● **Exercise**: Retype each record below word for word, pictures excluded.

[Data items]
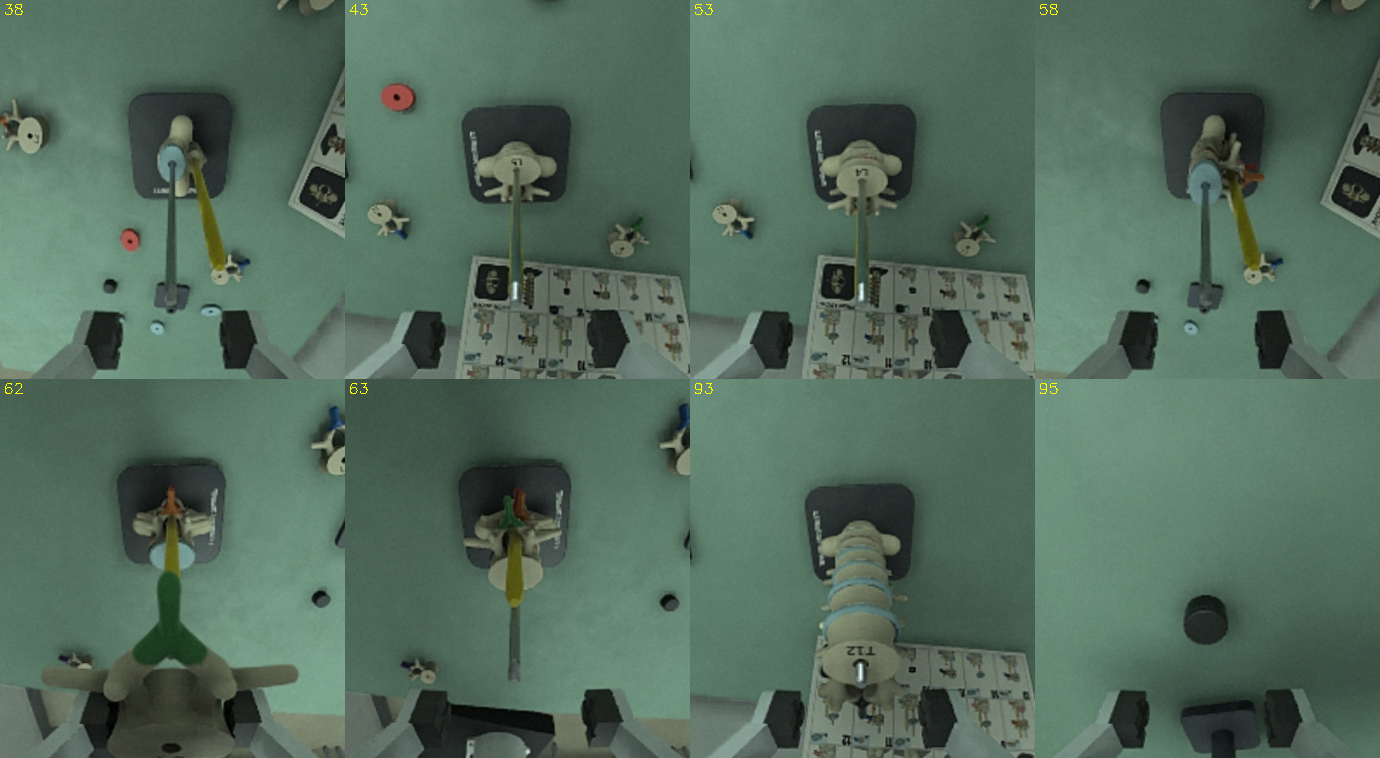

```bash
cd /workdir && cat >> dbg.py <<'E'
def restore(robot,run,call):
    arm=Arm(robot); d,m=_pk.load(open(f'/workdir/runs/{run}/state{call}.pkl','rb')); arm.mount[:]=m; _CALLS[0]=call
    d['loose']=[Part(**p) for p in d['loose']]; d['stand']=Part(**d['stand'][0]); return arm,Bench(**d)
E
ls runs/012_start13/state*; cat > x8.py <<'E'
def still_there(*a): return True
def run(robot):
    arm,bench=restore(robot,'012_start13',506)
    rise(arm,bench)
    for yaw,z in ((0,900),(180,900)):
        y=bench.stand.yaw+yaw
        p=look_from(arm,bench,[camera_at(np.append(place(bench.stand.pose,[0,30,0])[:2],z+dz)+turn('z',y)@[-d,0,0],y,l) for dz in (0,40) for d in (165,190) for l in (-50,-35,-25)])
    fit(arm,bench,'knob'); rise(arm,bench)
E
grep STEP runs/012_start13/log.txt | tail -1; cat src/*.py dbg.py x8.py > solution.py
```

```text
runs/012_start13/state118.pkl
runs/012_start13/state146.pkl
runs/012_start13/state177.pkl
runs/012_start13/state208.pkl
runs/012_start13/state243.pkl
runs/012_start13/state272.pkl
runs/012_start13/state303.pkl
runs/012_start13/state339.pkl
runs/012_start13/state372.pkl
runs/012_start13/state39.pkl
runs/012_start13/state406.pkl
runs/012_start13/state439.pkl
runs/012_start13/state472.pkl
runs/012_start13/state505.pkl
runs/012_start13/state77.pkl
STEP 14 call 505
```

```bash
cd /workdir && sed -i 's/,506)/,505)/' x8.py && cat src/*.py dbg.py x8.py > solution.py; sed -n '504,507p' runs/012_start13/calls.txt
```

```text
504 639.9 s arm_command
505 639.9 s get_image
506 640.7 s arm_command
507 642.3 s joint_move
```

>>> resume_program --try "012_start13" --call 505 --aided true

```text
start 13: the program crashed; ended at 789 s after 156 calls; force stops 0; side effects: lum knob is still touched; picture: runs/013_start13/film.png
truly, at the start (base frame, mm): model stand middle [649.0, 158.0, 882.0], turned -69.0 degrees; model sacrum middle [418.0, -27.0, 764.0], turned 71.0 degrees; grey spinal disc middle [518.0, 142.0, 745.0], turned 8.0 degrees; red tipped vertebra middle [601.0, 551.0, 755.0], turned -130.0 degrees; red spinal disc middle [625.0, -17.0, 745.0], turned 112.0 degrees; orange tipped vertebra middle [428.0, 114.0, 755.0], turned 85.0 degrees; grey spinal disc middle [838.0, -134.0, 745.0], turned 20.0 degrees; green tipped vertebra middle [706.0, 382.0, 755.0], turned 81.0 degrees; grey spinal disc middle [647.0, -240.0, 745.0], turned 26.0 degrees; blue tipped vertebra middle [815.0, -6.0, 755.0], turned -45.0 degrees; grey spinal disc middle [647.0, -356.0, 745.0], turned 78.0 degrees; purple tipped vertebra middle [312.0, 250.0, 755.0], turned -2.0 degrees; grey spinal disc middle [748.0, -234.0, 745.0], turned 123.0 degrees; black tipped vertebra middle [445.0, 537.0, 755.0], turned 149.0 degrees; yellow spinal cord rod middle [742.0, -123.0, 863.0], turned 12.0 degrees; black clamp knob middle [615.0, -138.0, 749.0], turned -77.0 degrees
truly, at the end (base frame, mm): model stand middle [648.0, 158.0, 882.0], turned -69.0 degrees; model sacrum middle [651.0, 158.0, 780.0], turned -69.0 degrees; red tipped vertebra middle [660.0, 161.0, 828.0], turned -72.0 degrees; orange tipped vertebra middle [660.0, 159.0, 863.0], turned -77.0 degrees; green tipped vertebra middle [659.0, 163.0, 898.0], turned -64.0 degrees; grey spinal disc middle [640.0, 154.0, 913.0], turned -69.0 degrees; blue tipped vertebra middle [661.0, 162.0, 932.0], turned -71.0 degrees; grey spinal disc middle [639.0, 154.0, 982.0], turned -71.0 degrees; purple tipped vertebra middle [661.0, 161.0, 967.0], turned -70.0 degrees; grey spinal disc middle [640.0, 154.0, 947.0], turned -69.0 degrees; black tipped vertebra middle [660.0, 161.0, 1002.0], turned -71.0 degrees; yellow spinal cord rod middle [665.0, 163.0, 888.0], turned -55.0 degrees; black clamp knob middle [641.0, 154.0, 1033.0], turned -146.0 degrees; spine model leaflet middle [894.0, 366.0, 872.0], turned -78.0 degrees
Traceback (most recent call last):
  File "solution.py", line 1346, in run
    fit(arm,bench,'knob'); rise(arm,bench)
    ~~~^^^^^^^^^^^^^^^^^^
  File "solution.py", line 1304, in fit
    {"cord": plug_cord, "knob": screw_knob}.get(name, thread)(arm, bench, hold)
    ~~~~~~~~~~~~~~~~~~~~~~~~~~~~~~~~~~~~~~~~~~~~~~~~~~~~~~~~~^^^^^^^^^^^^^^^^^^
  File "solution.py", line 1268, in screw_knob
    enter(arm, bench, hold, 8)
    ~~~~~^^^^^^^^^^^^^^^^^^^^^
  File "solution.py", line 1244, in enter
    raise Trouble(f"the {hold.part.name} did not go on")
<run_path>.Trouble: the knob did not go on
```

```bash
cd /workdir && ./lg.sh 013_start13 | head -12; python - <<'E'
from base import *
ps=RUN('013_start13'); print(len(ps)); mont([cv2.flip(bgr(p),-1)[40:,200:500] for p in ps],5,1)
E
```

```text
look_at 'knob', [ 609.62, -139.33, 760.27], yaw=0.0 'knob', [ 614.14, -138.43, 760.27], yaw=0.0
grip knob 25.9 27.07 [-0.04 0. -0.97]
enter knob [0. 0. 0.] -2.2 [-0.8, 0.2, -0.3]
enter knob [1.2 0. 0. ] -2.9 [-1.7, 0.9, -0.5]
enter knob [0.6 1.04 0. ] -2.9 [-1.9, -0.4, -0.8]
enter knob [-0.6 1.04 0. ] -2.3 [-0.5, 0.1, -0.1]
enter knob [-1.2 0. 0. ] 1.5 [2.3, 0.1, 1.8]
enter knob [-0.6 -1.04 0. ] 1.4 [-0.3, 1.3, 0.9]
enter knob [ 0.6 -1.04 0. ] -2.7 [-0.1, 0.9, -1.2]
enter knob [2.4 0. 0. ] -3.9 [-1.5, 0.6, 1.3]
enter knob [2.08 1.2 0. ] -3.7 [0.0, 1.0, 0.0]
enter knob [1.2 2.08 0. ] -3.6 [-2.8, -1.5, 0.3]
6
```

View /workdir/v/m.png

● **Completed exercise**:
```bash
cd /workdir && cat >> dbg.py <<'E'
def restore(robot,run,call):
    arm=Arm(robot); d,m=_pk.load(open(f'/workdir/runs/{run}/state{call}.pkl','rb')); arm.mount[:]=m; _CALLS[0]=call
    d['loose']=[Part(**p) for p in d['loose']]; d['stand']=Part(**d['stand'][0]); return arm,Bench(**d)
E
ls runs/012_start13/state*; cat > x8.py <<'E'
def still_there(*a): return True
def run(robot):
    arm,bench=restore(robot,'012_start13',506)
    rise(arm,bench)
    for yaw,z in ((0,900),(180,900)):
        y=bench.stand.yaw+yaw
        p=look_from(arm,bench,[camera_at(np.append(place(bench.stand.pose,[0,30,0])[:2],z+dz)+turn('z',y)@[-d,0,0],y,l) for dz in (0,40) for d in (165,190) for l in (-50,-35,-25)])
    fit(arm,bench,'knob'); rise(arm,bench)
E
grep STEP runs/012_start13/log.txt | tail -1; cat src/*.py dbg.py x8.py > solution.py
```

```text
runs/012_start13/state118.pkl
runs/012_start13/state146.pkl
runs/012_start13/state177.pkl
runs/012_start13/state208.pkl
runs/012_start13/state243.pkl
runs/012_start13/state272.pkl
runs/012_start13/state303.pkl
runs/012_start13/state339.pkl
runs/012_start13/state372.pkl
runs/012_start13/state39.pkl
runs/012_start13/state406.pkl
runs/012_start13/state439.pkl
runs/012_start13/state472.pkl
runs/012_start13/state505.pkl
runs/012_start13/state77.pkl
STEP 14 call 505
```

```bash
cd /workdir && sed -i 's/,506)/,505)/' x8.py && cat src/*.py dbg.py x8.py > solution.py; sed -n '504,507p' runs/012_start13/calls.txt
```

```text
504 639.9 s arm_command
505 639.9 s get_image
506 640.7 s arm_command
507 642.3 s joint_move
```

>>> resume_program --try "012_start13" --call 505 --aided true

```text
start 13: the program crashed; ended at 789 s after 156 calls; force stops 0; side effects: lum knob is still touched; picture: runs/013_start13/film.png
truly, at the start (base frame, mm): model stand middle [649.0, 158.0, 882.0], turned -69.0 degrees; model sacrum middle [418.0, -27.0, 764.0], turned 71.0 degrees; grey spinal disc middle [518.0, 142.0, 745.0], turned 8.0 degrees; red tipped vertebra middle [601.0, 551.0, 755.0], turned -130.0 degrees; red spinal disc middle [625.0, -17.0, 745.0], turned 112.0 degrees; orange tipped vertebra middle [428.0, 114.0, 755.0], turned 85.0 degrees; grey spinal disc middle [838.0, -134.0, 745.0], turned 20.0 degrees; green tipped vertebra middle [706.0, 382.0, 755.0], turned 81.0 degrees; grey spinal disc middle [647.0, -240.0, 745.0], turned 26.0 degrees; blue tipped vertebra middle [815.0, -6.0, 755.0], turned -45.0 degrees; grey spinal disc middle [647.0, -356.0, 745.0], turned 78.0 degrees; purple tipped vertebra middle [312.0, 250.0, 755.0], turned -2.0 degrees; grey spinal disc middle [748.0, -234.0, 745.0], turned 123.0 degrees; black tipped vertebra middle [445.0, 537.0, 755.0], turned 149.0 degrees; yellow spinal cord rod middle [742.0, -123.0, 863.0], turned 12.0 degrees; black clamp knob middle [615.0, -138.0, 749.0], turned -77.0 degrees
truly, at the end (base frame, mm): model stand middle [648.0, 158.0, 882.0], turned -69.0 degrees; model sacrum middle [651.0, 158.0, 780.0], turned -69.0 degrees; red tipped vertebra middle [660.0, 161.0, 828.0], turned -72.0 degrees; orange tipped vertebra middle [660.0, 159.0, 863.0], turned -77.0 degrees; green tipped vertebra middle [659.0, 163.0, 898.0], turned -64.0 degrees; grey spinal disc middle [640.0, 154.0, 913.0], turned -69.0 degrees; blue tipped vertebra middle [661.0, 162.0, 932.0], turned -71.0 degrees; grey spinal disc middle [639.0, 154.0, 982.0], turned -71.0 degrees; purple tipped vertebra middle [661.0, 161.0, 967.0], turned -70.0 degrees; grey spinal disc middle [640.0, 154.0, 947.0], turned -69.0 degrees; black tipped vertebra middle [660.0, 161.0, 1002.0], turned -71.0 degrees; yellow spinal cord rod middle [665.0, 163.0, 888.0], turned -55.0 degrees; black clamp knob middle [641.0, 154.0, 1033.0], turned -146.0 degrees; spine model leaflet middle [894.0, 366.0, 872.0], turned -78.0 degrees
Traceback (most recent call last):
  File "solution.py", line 1346, in run
    fit(arm,bench,'knob'); rise(arm,bench)
    ~~~^^^^^^^^^^^^^^^^^^
  File "solution.py", line 1304, in fit
    {"cord": plug_cord, "knob": screw_knob}.get(name, thread)(arm, bench, hold)
    ~~~~~~~~~~~~~~~~~~~~~~~~~~~~~~~~~~~~~~~~~~~~~~~~~~~~~~~~~^^^^^^^^^^^^^^^^^^
  File "solution.py", line 1268, in screw_knob
    enter(arm, bench, hold, 8)
    ~~~~~^^^^^^^^^^^^^^^^^^^^^
  File "solution.py", line 1244, in enter
    raise Trouble(f"the {hold.part.name} did not go on")
<run_path>.Trouble: the knob did not go on
```

```bash
cd /workdir && ./lg.sh 013_start13 | head -12; python - <<'E'
from base import *
ps=RUN('013_start13'); print(len(ps)); mont([cv2.flip(bgr(p),-1)[40:,200:500] for p in ps],5,1)
E
```

```text
look_at 'knob', [ 609.62, -139.33, 760.27], yaw=0.0 'knob', [ 614.14, -138.43, 760.27], yaw=0.0
grip knob 25.9 27.07 [-0.04 0. -0.97]
enter knob [0. 0. 0.] -2.2 [-0.8, 0.2, -0.3]
enter knob [1.2 0. 0. ] -2.9 [-1.7, 0.9, -0.5]
enter knob [0.6 1.04 0. ] -2.9 [-1.9, -0.4, -0.8]
enter knob [-0.6 1.04 0. ] -2.3 [-0.5, 0.1, -0.1]
enter knob [-1.2 0. 0. ] 1.5 [2.3, 0.1, 1.8]
enter knob [-0.6 -1.04 0. ] 1.4 [-0.3, 1.3, 0.9]
enter knob [ 0.6 -1.04 0. ] -2.7 [-0.1, 0.9, -1.2]
enter knob [2.4 0. 0. ] -3.9 [-1.5, 0.6, 1.3]
enter knob [2.08 1.2 0. ] -3.7 [0.0, 1.0, 0.0]
enter knob [1.2 2.08 0. ] -3.6 [-2.8, -1.5, 0.3]
6
```

View /workdir/v/m.png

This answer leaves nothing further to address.